Tout oppose pourtant les deux artistes. La personnalité réservée, taciturne et distante de Seurat est à mille lieux du tempérament explosif de Signac, connu pour son humour corrosif et son goût du bluff. S’il est incontestable que l’art de Seurat est, au milieu des années 1880, un catalyseur décisif pour l’évolution de la peinture de Signac, celui-ci développe rapidement un style plus libre et spontané en harmonie avec sa nature profonde.
Mais c’est la découverte de la pratique de l’aquarelle, en 1892, peu de temps après la mort de Seurat, qui va permettre à Signac d’oublier les contraintes rigoureuses prônées par son mentor. Il trouve dans l’aquarelle, qui n’autorise ni erreur ni repentir, un outil adapté à son tempérament fougueux. À la technique divisionniste des petits points de couleur pure juxtaposés, Signac préfère employer une touche légère, fluide, évoluant ainsi vers une liberté de plus en plus importante. Amoureux du monde de la mer, grand amateur de voile, il a toujours aimé peindre les paysages marins et les ports.
En 1929, âgé de 65 ans, Signac réalise un projet qui lui tient à cœur depuis longtemps : peindre, à l’aquarelle, cent ports de France.

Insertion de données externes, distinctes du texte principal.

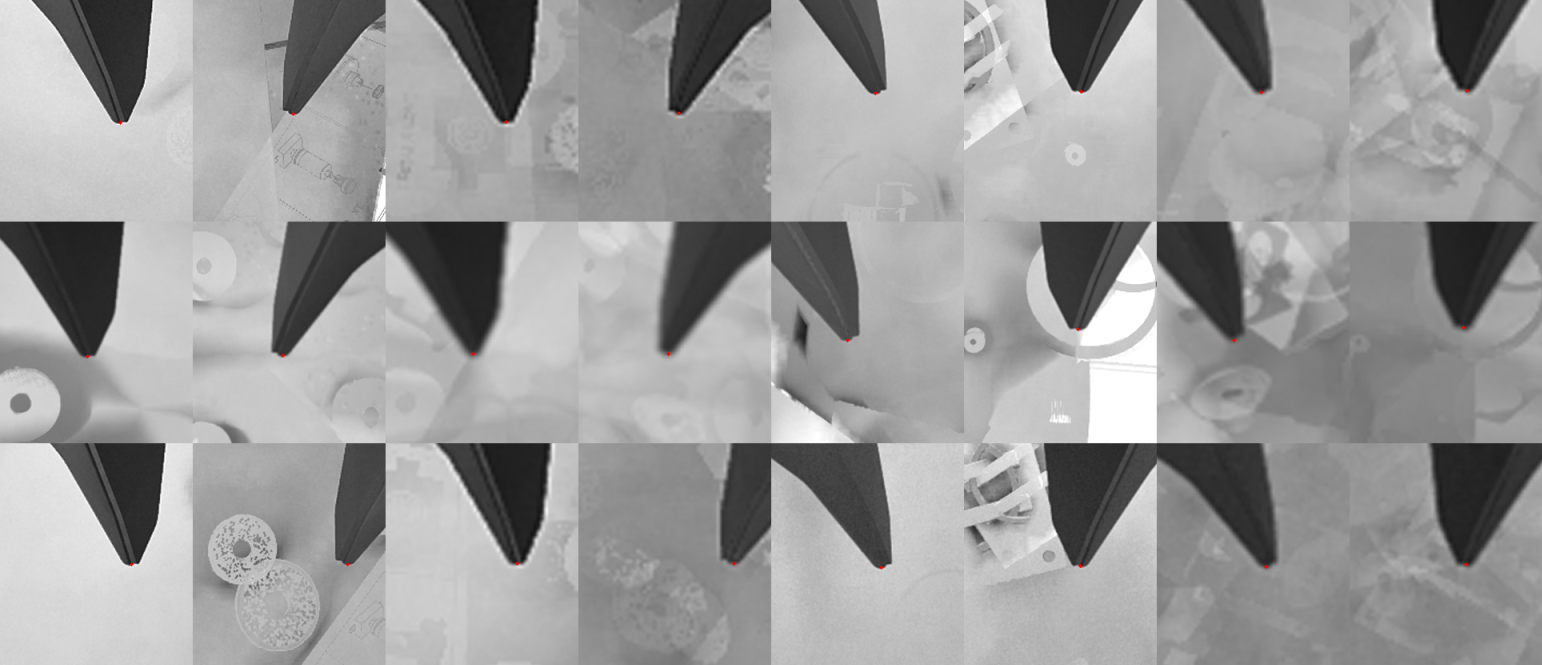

Il soumet son idée à Gaston Lévy, un homme d’affaires imaginatif et fortuné, créateur de la chaîne de magasins Monoprix, mécène et collectionneur éclairé : « Depuis longtemps je rêve de faire une suite importante d’aquarelles sur «Les ports de France». J’ai relevé quarante ports de la Manche, quarante ports de l’Océan, vingt ports de la Méditerranée. En tout une centaine. » Gaston Lévy comprend tout l’intérêt du projet et accepte de le financer. Signac commence son tour de France en mars 1929, se déplaçant dans une automobile conduite par un chauffeur. Le périple se termine en 1931.
Le musée Malraux du Havre présente pour la première fois la totalité des œuvres de la série connues à ce jour, soit près de quatre-vingt-dix aquarelles, mises en perspective par une sélection de marines peintes antérieurement et de quelques œuvres de maîtres particulièrement admirées de Signac (Le Lorrain, Joseph Vernet, Corot, Jongkind, Boudin…).
« Signac. Les ports de France », musée Malraux, 2, bd Clemenceau, Le Havre (76), www.musees-haute-normandie.fr, jusqu’au 16 janvier 2011.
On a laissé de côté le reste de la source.